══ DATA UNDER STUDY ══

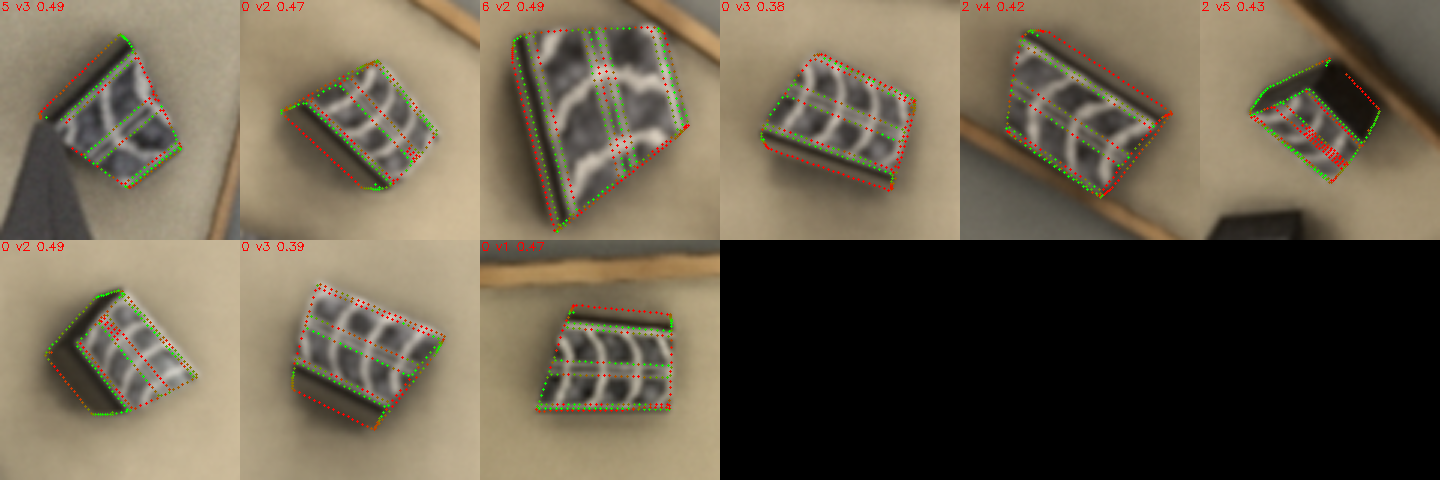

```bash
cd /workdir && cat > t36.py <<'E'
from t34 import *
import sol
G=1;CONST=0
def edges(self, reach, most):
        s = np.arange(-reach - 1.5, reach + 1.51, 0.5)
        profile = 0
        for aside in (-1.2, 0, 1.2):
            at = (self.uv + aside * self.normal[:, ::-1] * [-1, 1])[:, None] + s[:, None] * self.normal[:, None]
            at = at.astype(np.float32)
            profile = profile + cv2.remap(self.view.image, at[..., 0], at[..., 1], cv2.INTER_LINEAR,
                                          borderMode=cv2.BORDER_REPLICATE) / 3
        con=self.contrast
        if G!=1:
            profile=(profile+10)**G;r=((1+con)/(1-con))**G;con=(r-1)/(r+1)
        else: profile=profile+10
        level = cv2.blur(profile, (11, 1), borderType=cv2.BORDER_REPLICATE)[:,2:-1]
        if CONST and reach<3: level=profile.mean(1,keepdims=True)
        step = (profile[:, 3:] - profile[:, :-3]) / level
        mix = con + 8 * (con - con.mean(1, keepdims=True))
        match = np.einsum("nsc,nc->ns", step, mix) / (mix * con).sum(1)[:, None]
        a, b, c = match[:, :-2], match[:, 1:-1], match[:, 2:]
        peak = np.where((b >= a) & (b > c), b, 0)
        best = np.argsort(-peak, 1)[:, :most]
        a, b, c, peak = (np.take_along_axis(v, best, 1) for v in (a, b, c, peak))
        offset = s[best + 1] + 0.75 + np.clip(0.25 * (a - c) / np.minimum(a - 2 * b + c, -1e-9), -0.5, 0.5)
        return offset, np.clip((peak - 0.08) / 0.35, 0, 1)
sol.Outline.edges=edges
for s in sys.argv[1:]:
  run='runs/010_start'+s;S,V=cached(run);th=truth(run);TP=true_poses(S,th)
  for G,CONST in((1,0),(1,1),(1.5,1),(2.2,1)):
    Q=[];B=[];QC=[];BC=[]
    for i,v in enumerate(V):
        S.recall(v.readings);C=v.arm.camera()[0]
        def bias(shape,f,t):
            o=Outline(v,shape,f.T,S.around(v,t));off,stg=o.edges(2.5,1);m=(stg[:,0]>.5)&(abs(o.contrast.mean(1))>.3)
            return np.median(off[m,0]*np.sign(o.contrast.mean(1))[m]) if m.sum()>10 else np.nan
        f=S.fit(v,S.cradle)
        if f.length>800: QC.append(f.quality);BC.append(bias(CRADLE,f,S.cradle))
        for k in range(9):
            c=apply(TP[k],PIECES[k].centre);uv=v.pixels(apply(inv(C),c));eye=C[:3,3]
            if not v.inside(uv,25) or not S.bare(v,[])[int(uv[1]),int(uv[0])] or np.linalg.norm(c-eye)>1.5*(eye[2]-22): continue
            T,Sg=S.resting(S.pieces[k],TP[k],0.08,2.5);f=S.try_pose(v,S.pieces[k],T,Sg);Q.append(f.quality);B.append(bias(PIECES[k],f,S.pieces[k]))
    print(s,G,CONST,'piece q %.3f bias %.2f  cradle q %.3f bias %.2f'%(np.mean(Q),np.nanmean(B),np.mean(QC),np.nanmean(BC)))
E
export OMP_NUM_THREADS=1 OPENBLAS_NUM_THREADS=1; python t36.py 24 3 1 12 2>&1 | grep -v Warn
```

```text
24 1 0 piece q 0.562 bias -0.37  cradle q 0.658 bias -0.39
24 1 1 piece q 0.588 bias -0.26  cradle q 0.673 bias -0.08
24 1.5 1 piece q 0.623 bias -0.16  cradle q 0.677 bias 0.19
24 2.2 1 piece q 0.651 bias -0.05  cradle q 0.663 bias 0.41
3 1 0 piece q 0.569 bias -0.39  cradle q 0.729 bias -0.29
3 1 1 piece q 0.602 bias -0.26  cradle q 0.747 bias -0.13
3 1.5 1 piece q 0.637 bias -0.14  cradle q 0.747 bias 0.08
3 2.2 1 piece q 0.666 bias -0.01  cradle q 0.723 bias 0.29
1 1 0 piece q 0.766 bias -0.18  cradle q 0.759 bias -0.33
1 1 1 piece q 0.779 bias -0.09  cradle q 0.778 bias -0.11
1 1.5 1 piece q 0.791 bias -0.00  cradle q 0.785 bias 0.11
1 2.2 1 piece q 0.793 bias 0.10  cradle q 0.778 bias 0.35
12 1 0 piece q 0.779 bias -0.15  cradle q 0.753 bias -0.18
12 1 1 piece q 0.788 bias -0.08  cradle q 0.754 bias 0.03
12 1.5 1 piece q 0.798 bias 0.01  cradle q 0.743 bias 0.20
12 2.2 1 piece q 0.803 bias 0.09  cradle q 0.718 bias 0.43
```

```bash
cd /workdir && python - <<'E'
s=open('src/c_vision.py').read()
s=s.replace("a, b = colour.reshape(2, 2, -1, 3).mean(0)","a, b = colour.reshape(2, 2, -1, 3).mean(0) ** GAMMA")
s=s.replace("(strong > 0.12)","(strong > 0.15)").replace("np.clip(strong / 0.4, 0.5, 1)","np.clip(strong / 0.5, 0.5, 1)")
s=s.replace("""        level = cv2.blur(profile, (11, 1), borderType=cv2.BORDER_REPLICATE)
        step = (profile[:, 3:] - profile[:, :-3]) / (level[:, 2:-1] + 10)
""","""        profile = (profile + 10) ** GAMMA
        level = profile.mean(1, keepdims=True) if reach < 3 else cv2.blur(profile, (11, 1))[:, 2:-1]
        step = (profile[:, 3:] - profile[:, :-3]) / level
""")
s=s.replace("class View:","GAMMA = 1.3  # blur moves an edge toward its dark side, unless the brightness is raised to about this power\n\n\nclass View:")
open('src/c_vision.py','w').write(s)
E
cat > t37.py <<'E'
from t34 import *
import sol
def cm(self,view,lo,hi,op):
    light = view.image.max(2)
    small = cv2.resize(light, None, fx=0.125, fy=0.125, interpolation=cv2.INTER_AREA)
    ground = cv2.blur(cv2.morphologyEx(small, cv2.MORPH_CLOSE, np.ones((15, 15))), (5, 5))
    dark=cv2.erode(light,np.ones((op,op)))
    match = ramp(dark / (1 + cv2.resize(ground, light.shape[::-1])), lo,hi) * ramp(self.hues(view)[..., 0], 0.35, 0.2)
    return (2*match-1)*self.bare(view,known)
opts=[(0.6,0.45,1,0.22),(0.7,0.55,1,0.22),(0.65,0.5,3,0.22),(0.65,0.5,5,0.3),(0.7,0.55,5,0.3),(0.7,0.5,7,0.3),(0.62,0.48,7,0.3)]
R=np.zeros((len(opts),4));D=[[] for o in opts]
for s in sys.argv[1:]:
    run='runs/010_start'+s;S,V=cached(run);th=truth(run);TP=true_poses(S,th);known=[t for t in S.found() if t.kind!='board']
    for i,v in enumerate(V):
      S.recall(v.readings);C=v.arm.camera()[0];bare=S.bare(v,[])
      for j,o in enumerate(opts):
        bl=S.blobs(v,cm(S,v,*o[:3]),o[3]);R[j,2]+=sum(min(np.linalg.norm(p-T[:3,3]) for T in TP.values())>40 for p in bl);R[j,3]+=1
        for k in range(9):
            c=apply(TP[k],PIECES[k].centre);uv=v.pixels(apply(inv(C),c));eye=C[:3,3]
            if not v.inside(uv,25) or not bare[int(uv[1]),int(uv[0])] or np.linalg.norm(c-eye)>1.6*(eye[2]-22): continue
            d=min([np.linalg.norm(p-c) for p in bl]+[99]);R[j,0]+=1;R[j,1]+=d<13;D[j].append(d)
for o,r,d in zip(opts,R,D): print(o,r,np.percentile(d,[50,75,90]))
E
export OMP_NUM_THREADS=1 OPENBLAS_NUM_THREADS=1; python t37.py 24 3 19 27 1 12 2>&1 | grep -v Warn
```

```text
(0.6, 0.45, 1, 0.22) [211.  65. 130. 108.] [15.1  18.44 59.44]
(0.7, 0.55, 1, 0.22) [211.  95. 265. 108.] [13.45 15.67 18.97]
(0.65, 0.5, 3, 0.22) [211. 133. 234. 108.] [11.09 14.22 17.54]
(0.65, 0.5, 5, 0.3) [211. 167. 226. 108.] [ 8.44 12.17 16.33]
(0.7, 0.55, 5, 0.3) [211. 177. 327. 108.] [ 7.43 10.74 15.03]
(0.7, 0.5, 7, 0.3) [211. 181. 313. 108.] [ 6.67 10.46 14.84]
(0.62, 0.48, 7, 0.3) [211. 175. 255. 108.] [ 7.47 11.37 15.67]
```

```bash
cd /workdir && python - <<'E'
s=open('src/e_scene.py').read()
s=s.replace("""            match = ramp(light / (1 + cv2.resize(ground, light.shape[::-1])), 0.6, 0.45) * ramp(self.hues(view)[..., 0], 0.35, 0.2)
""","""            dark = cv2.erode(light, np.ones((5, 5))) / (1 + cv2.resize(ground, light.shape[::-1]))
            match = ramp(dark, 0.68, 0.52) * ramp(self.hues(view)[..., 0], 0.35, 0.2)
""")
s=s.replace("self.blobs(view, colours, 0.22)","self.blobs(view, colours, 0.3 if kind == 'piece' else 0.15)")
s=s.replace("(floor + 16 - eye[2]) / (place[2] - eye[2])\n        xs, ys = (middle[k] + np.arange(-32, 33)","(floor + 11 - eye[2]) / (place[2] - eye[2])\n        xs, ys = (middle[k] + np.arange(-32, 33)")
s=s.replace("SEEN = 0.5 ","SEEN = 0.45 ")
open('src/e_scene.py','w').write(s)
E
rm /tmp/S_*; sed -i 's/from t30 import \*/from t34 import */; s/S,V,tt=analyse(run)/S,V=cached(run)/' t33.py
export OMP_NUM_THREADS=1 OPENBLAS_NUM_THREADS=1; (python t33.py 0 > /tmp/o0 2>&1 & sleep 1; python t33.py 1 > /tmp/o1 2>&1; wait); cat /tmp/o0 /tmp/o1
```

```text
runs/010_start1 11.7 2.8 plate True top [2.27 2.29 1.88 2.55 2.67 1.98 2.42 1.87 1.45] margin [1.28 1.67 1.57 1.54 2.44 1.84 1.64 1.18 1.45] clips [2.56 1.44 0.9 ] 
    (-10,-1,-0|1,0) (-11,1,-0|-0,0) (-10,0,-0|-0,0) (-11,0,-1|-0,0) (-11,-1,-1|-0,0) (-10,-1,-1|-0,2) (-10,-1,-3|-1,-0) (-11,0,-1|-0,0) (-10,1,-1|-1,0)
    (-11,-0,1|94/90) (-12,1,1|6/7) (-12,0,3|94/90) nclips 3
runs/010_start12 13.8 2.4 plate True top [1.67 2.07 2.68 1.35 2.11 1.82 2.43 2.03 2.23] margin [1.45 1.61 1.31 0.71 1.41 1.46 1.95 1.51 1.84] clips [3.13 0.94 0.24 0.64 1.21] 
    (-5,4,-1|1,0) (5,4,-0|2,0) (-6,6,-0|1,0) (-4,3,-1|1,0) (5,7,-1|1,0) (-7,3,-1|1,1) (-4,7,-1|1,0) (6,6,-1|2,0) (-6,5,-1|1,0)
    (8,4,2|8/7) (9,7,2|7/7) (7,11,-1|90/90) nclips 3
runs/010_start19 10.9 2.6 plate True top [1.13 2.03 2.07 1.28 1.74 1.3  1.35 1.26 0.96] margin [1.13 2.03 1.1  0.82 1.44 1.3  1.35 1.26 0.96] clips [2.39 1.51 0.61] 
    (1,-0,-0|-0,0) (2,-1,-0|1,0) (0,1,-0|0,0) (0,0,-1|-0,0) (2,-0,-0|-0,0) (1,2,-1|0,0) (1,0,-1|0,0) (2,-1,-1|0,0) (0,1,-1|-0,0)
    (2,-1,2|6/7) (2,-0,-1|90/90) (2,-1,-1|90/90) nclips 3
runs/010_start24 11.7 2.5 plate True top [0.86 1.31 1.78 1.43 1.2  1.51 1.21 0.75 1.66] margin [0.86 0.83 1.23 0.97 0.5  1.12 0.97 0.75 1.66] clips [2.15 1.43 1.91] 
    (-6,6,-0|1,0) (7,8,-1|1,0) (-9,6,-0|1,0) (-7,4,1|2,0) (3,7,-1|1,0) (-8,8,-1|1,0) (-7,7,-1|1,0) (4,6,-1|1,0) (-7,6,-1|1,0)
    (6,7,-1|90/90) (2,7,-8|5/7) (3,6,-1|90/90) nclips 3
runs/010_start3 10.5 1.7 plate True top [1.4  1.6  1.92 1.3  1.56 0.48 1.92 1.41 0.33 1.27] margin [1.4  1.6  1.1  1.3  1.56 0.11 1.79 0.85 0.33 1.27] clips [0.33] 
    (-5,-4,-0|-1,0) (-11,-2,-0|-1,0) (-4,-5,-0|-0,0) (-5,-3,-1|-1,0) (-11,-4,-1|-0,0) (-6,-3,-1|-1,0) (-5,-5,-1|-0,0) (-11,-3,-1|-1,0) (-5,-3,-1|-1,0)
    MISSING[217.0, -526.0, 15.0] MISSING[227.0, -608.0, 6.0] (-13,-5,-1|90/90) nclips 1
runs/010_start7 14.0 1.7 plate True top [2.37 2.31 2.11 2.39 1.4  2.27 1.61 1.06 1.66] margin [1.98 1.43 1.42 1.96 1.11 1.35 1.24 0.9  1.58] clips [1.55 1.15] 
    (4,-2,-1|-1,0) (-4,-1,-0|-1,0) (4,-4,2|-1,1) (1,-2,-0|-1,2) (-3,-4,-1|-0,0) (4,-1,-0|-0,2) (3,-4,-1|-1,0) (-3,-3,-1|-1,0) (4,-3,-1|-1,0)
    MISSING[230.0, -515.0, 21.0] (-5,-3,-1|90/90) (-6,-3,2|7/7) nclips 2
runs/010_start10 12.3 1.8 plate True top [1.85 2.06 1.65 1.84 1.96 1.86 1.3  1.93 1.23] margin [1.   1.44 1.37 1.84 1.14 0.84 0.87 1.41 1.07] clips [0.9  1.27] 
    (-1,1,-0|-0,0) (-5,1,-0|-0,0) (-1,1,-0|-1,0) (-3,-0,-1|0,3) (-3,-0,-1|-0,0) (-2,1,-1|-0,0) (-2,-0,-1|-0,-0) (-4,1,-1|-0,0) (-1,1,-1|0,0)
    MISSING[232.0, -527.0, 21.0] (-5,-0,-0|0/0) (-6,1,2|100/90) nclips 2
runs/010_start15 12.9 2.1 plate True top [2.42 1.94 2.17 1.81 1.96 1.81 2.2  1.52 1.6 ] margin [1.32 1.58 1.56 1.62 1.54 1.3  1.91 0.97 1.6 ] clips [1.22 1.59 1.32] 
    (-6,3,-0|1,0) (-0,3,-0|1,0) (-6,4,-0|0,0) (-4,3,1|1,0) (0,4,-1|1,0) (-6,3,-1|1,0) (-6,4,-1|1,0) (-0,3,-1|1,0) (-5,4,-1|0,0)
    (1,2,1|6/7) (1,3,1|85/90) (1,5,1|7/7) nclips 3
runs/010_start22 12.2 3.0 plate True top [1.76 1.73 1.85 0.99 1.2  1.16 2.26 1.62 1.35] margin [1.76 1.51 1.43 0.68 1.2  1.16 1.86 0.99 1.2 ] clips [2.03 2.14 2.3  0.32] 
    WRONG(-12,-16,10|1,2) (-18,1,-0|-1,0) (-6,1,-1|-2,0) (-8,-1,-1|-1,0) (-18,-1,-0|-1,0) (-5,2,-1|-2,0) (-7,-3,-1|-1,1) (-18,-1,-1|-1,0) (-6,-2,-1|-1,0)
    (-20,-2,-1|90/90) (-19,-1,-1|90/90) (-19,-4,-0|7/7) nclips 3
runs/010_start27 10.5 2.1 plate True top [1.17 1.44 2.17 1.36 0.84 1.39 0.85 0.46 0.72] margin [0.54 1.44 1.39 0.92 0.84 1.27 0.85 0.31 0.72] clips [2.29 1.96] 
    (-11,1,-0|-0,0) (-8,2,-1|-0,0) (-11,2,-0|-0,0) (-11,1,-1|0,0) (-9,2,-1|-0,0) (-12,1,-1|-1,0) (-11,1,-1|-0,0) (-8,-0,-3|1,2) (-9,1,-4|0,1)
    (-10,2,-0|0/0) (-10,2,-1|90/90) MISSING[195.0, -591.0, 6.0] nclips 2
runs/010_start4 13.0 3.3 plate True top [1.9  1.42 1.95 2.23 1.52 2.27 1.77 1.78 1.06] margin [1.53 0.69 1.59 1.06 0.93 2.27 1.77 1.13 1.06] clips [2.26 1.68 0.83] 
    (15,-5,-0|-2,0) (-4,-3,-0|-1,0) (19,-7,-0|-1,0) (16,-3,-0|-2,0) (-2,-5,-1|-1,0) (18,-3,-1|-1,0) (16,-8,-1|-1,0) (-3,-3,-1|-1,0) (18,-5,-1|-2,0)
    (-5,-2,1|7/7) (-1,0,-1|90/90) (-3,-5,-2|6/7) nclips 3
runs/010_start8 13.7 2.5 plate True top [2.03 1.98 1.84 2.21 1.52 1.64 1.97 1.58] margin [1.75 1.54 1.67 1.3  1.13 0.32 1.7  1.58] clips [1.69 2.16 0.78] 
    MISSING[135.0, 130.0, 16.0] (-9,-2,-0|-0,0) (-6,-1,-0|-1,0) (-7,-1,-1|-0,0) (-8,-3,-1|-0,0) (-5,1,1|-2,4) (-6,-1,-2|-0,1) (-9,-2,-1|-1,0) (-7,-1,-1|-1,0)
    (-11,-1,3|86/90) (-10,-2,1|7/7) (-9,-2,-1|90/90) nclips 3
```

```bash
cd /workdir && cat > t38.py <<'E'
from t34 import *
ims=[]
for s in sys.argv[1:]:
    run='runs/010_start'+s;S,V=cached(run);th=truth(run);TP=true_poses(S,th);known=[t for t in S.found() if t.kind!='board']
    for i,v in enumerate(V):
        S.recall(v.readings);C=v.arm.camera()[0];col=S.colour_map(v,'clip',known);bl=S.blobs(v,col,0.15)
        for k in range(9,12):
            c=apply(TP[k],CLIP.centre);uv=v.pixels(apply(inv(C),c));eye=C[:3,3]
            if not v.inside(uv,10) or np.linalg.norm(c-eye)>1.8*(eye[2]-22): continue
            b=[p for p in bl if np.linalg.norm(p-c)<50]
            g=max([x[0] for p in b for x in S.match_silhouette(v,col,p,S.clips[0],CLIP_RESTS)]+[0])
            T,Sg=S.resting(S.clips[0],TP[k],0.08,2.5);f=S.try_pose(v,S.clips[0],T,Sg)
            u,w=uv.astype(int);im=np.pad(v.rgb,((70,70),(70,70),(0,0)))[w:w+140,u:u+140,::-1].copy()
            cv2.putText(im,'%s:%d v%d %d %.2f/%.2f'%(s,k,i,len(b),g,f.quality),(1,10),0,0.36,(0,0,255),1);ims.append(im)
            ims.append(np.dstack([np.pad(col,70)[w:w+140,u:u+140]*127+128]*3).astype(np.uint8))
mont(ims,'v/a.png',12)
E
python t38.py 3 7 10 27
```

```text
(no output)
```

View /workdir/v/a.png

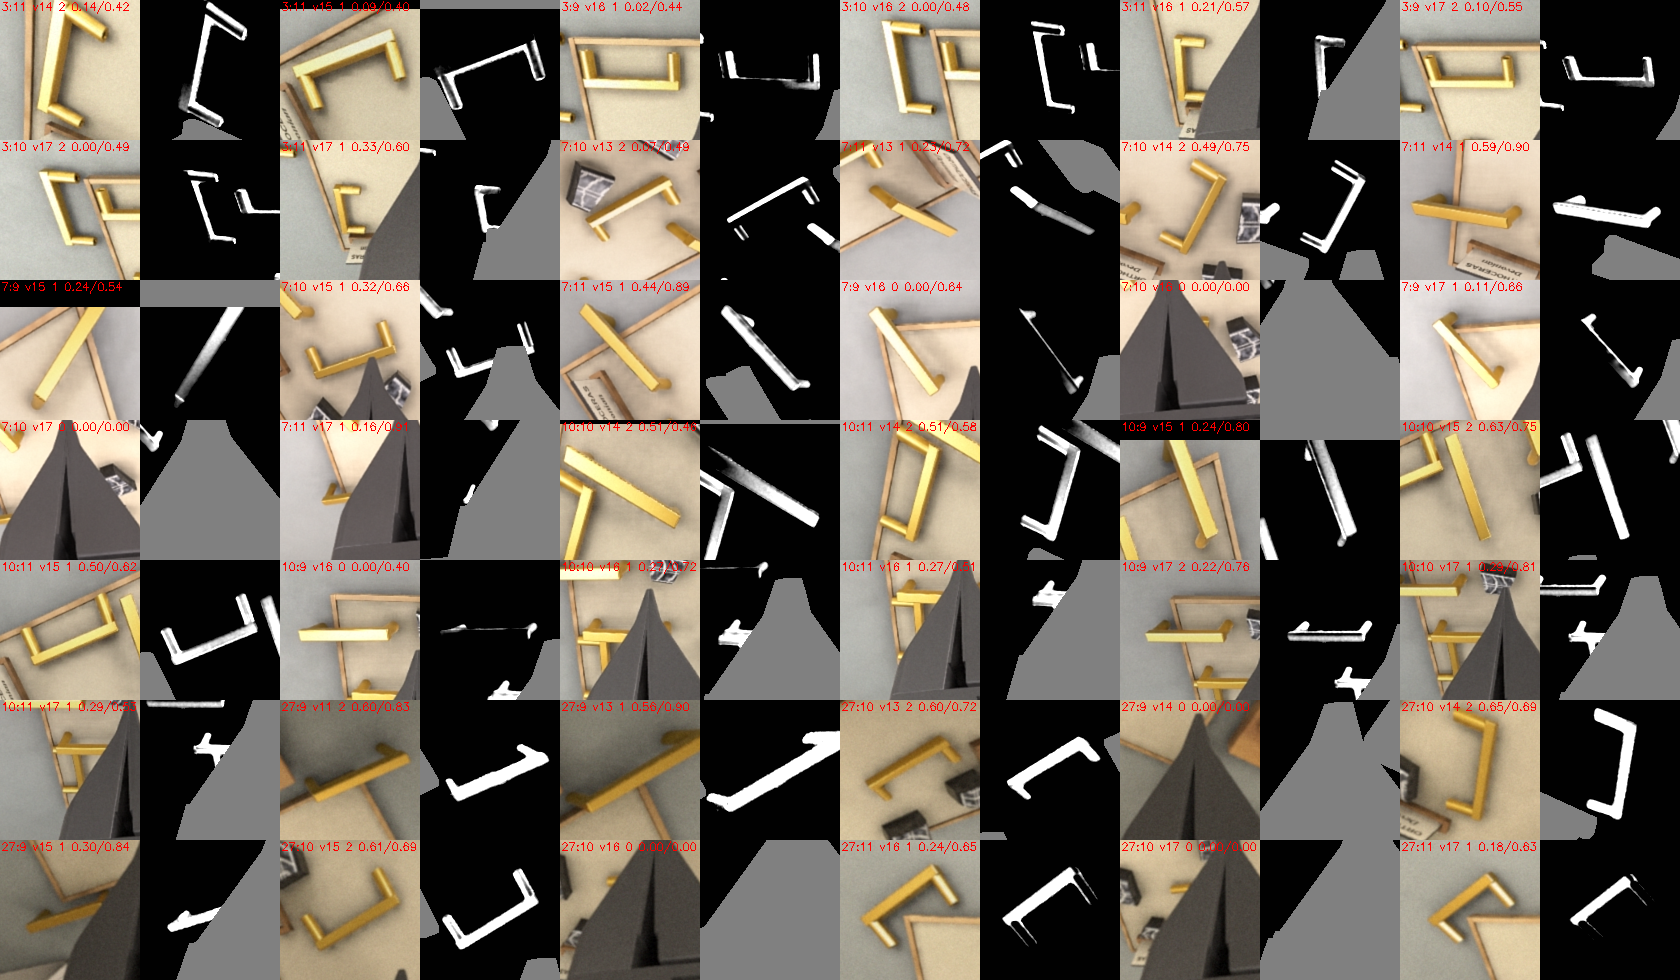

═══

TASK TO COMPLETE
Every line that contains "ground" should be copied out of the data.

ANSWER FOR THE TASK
    ground = cv2.blur(cv2.morphologyEx(small, cv2.MORPH_CLOSE, np.ones((15, 15))), (5, 5))
    match = ramp(dark / (1 + cv2.resize(ground, light.shape[::-1])), lo,hi) * ramp(self.hues(view)[..., 0], 0.35, 0.2)
s=s.replace("""            match = ramp(light / (1 + cv2.resize(ground, light.shape[::-1])), 0.6, 0.45) * ramp(self.hues(view)[..., 0], 0.35, 0.2)
""","""            dark = cv2.erode(light, np.ones((5, 5))) / (1 + cv2.resize(ground, light.shape[::-1]))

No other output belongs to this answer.